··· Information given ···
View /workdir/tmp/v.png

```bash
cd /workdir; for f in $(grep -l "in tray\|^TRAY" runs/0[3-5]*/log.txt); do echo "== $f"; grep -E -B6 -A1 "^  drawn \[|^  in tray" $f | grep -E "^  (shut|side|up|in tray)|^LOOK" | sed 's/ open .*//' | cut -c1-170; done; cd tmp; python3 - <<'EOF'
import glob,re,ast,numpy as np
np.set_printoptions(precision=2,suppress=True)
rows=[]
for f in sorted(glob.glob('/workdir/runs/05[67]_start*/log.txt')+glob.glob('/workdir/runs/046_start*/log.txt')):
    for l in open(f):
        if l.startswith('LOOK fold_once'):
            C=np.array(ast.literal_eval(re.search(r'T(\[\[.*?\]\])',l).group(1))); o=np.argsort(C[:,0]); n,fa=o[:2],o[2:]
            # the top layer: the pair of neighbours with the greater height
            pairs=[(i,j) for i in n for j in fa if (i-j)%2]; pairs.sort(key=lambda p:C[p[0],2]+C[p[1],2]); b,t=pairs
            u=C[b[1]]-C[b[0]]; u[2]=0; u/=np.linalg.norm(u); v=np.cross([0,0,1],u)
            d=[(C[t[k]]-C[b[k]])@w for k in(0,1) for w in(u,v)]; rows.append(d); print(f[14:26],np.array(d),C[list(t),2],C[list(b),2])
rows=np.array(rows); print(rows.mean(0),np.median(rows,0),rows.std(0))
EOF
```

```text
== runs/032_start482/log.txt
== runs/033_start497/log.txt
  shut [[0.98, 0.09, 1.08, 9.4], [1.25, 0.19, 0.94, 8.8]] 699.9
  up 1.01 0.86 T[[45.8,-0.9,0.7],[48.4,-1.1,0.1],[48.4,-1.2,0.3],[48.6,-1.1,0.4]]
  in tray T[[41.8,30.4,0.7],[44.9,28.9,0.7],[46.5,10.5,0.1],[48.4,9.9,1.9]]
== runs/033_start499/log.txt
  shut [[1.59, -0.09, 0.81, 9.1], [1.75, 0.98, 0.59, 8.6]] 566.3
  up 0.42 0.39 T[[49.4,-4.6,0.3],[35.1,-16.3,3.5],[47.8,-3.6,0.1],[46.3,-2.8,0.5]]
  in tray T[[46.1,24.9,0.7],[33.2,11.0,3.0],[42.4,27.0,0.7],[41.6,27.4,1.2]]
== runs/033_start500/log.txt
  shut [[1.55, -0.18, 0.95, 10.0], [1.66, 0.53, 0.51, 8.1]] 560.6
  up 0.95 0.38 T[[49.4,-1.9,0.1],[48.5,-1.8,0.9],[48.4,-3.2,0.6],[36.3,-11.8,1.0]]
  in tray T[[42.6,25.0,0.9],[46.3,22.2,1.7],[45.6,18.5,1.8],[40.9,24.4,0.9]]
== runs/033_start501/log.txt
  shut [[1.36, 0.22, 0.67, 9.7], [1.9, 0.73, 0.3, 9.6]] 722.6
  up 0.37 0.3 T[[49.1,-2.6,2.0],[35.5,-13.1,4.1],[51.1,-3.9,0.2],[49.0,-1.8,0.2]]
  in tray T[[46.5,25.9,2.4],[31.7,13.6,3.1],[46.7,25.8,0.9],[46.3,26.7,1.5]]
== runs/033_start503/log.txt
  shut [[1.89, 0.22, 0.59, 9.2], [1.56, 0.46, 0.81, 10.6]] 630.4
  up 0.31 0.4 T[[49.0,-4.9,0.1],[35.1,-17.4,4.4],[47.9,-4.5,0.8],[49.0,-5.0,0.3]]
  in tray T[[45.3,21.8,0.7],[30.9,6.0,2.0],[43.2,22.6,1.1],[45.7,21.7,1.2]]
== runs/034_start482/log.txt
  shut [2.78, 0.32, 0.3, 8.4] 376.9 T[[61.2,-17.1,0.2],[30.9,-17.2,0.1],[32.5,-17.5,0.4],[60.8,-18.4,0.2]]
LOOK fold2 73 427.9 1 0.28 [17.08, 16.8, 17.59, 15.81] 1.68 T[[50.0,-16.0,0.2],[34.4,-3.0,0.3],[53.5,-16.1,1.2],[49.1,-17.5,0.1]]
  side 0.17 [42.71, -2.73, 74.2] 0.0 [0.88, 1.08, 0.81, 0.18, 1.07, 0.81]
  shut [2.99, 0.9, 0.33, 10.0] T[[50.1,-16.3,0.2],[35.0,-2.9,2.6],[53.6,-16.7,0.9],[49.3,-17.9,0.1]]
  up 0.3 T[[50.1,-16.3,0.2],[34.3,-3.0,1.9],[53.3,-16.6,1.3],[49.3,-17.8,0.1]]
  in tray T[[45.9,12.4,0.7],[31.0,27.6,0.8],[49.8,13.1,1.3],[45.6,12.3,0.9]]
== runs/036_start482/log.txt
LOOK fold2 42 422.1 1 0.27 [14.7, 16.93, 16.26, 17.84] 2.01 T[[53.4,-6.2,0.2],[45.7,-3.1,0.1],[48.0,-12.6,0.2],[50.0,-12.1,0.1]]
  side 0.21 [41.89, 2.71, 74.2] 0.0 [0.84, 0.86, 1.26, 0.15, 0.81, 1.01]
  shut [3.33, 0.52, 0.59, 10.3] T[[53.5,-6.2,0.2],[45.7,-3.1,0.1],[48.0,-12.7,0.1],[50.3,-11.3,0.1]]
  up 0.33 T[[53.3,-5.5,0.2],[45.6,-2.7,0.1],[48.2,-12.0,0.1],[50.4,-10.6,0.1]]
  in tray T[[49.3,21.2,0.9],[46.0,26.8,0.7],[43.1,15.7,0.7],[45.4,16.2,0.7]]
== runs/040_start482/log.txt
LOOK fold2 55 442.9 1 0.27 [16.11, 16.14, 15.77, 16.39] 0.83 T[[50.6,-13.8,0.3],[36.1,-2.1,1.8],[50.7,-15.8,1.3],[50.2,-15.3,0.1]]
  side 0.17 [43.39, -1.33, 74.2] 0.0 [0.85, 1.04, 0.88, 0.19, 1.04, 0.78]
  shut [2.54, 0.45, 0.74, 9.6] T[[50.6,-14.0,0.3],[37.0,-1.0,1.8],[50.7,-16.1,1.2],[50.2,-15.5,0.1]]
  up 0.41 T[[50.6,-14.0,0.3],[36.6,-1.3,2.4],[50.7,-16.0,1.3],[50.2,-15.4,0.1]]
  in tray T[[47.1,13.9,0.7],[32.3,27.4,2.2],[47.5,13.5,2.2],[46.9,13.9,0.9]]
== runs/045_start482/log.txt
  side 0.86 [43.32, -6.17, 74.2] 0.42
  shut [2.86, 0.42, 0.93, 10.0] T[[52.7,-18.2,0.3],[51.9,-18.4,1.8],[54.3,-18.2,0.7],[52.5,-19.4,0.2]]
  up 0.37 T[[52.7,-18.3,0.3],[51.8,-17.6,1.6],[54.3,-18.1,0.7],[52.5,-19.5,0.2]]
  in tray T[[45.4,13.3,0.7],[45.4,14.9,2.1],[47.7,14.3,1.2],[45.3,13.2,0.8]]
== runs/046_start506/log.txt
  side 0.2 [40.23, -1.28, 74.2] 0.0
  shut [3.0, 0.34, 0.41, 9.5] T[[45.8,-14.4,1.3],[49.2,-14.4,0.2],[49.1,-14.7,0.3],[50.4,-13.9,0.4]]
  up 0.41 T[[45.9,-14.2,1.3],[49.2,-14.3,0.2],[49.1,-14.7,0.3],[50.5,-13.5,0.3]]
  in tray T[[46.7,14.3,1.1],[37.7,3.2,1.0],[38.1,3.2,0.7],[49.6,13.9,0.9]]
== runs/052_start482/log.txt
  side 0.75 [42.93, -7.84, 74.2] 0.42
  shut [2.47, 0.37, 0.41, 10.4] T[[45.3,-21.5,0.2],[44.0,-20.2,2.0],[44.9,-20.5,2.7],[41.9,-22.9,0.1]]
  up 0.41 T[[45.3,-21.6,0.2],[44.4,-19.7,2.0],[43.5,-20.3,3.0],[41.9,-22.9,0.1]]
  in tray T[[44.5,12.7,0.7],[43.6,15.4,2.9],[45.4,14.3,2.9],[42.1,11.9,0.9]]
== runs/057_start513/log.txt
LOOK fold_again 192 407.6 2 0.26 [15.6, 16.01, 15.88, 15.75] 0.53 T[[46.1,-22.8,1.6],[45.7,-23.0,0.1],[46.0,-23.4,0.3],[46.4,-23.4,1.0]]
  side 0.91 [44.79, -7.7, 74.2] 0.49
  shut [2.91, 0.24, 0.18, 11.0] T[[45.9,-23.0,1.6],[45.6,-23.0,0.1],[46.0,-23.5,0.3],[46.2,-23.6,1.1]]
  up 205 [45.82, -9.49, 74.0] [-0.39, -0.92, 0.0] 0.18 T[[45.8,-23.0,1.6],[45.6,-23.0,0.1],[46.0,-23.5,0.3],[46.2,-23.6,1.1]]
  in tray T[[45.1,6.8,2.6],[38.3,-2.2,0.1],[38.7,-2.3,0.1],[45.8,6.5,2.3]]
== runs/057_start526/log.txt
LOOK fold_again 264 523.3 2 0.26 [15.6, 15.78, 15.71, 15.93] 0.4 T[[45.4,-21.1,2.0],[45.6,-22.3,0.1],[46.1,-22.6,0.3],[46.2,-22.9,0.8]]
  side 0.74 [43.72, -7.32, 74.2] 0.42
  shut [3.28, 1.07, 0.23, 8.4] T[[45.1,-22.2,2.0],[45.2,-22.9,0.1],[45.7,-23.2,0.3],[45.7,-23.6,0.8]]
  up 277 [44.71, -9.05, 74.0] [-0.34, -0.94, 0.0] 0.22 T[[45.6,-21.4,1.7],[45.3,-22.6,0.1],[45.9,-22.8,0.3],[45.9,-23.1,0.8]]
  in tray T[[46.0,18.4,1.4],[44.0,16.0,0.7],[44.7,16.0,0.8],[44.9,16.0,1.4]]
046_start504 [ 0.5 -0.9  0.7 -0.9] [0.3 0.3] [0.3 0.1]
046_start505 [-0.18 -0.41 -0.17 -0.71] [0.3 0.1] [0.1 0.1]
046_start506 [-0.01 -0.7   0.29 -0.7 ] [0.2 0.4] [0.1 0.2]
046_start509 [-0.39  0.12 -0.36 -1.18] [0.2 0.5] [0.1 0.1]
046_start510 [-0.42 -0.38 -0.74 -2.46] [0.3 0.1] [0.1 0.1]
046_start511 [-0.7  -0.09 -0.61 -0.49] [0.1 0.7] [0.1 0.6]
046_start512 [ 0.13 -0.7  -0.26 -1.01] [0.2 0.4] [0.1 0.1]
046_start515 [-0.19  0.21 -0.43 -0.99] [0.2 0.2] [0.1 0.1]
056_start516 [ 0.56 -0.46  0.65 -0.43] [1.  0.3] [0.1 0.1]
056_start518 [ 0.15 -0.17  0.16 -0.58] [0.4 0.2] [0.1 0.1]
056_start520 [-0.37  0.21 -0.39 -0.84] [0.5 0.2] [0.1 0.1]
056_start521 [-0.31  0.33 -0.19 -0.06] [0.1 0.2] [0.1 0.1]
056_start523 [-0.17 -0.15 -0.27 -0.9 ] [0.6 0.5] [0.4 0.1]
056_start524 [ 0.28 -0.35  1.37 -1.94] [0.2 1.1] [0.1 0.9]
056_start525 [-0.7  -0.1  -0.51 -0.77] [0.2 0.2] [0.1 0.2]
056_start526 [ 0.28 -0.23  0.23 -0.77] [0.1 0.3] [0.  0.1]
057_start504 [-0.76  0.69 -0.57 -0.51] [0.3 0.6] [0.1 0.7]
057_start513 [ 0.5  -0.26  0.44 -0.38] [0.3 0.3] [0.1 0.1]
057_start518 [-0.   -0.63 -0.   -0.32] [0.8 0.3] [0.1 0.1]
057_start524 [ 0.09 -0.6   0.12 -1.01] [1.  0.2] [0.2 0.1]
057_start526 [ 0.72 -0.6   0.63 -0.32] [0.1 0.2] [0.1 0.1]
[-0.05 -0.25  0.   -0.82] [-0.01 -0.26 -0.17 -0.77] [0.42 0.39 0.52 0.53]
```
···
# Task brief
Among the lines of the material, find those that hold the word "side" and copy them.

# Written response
cd /workdir; for f in $(grep -l "in tray\|^TRAY" runs/0[3-5]*/log.txt); do echo "== $f"; grep -E -B6 -A1 "^  drawn \[|^  in tray" $f | grep -E "^  (shut|side|up|in tray)|^LOOK" | sed 's/ open .*//' | cut -c1-170; done; cd tmp; python3 - <<'EOF'
  side 0.17 [42.71, -2.73, 74.2] 0.0 [0.88, 1.08, 0.81, 0.18, 1.07, 0.81]
  side 0.21 [41.89, 2.71, 74.2] 0.0 [0.84, 0.86, 1.26, 0.15, 0.81, 1.01]
  side 0.17 [43.39, -1.33, 74.2] 0.0 [0.85, 1.04, 0.88, 0.19, 1.04, 0.78]
  side 0.86 [43.32, -6.17, 74.2] 0.42
  side 0.2 [40.23, -1.28, 74.2] 0.0
  side 0.75 [42.93, -7.84, 74.2] 0.42
  side 0.91 [44.79, -7.7, 74.2] 0.49
  side 0.74 [43.72, -7.32, 74.2] 0.42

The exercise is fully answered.